In the company of a slow burning elephant-foot hunk of oak, I flex my PhD wankery and pour a half measure of wine. I think loosely, philosophically, about Martin Heidegger- a man famous for writing about human ‘being’ and ‘thresholds’, wondering if I can glean anything from him by craftily merging ‘status’-with-‘thresholds’. Given I’d give up all the wine in the world to potter in the shed all week, and make films on weekends, I question why I don’t do just that. What drives ‘regular’ work? Am I enacting a ghostly pursuit of status? Do I care for what others are seeing in the mirror I reflect onto the world?
Quietly, a small silver car pulls alongside the shed. A supremely attractive woman steps out. By golly, what have we here! Ah, of course (you idiot, instantly sober), it’s Helen. ‘I forgot you were coming home tonight, hun! Welcome! Welcome to my party’. The billy goes on during an exchange of daily news. I tell her about the gongs from the film festivals. We toast, and settle in.

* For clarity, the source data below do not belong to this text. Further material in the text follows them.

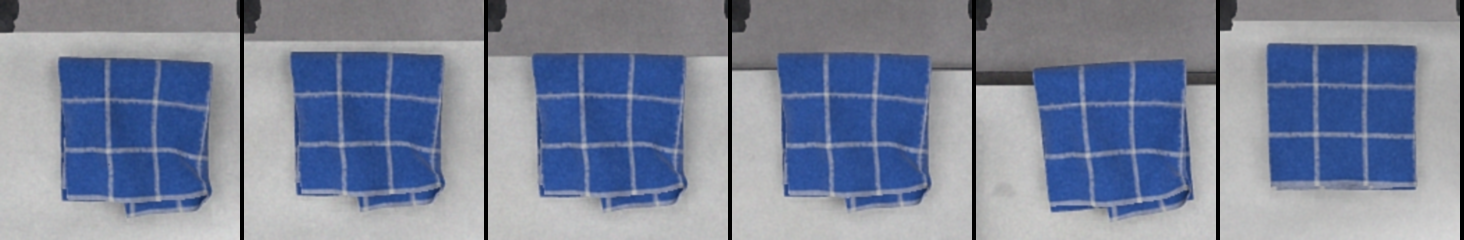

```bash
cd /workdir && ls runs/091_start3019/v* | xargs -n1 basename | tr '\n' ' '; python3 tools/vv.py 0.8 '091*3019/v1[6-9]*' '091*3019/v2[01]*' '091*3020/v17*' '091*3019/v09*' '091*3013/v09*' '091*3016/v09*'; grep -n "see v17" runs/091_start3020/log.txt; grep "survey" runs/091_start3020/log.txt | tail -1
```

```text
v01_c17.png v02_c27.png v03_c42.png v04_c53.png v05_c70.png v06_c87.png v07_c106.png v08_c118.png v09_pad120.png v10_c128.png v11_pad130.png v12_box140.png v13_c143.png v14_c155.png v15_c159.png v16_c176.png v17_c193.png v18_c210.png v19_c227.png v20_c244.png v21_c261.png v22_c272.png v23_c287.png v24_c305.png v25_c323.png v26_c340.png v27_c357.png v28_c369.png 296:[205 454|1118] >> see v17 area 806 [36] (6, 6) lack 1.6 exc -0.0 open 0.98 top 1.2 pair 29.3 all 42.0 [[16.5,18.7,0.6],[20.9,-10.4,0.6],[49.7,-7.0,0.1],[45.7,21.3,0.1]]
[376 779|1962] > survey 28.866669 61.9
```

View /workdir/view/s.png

Our news recaps the week just gone, and touches on the weeks ahead. We fill in the non-verbal space that the fire and I had worked up. Seeking advice, I question if the film festival win contributes to my ideology of success, and how this weighs on status? Helen pounces, questioning my happiness as an occasional teacher, seasonal field guide and part time filmmaker. Indeed, I ponder. How exploitative of a person’s potential is being a poly-jobist? Does chewing over a few building projects and a few films a year cut the creative mustard? Stumbling on my deeper, earlier, highly intelligent pondering, I ask ‘What is being and what is pretending?’
Helen repeats a common question I get asked all the time ‘why do you do all this stuff – the expeditions, the quirky projects?’, and asks why I avoid providing any kind of real answer. Because, I tell her, I’m still coming to grips with the purpose of life, and I don’t see an epiphany hitting me in the face anytime soon.
So, what’s the point of this wine soaked reflection? What conclusions did I come to in the shed? Did Helen’s constantly endearing lines of questioning and stories shed light? Did the wild vino help in my pondering? Answers= Pondering; not a lot; yes; absolutely.
I concluded that 1) Winning the film festivals is great, and I should drink to it (tick) 2) Having a mixed vocational farm-city-office-film life is pretty damn good and 3) Status, as a self-manifested aspect of how we see our image portrayed to others is a great idea to ponder when sitting by a fire in the company of a Helen.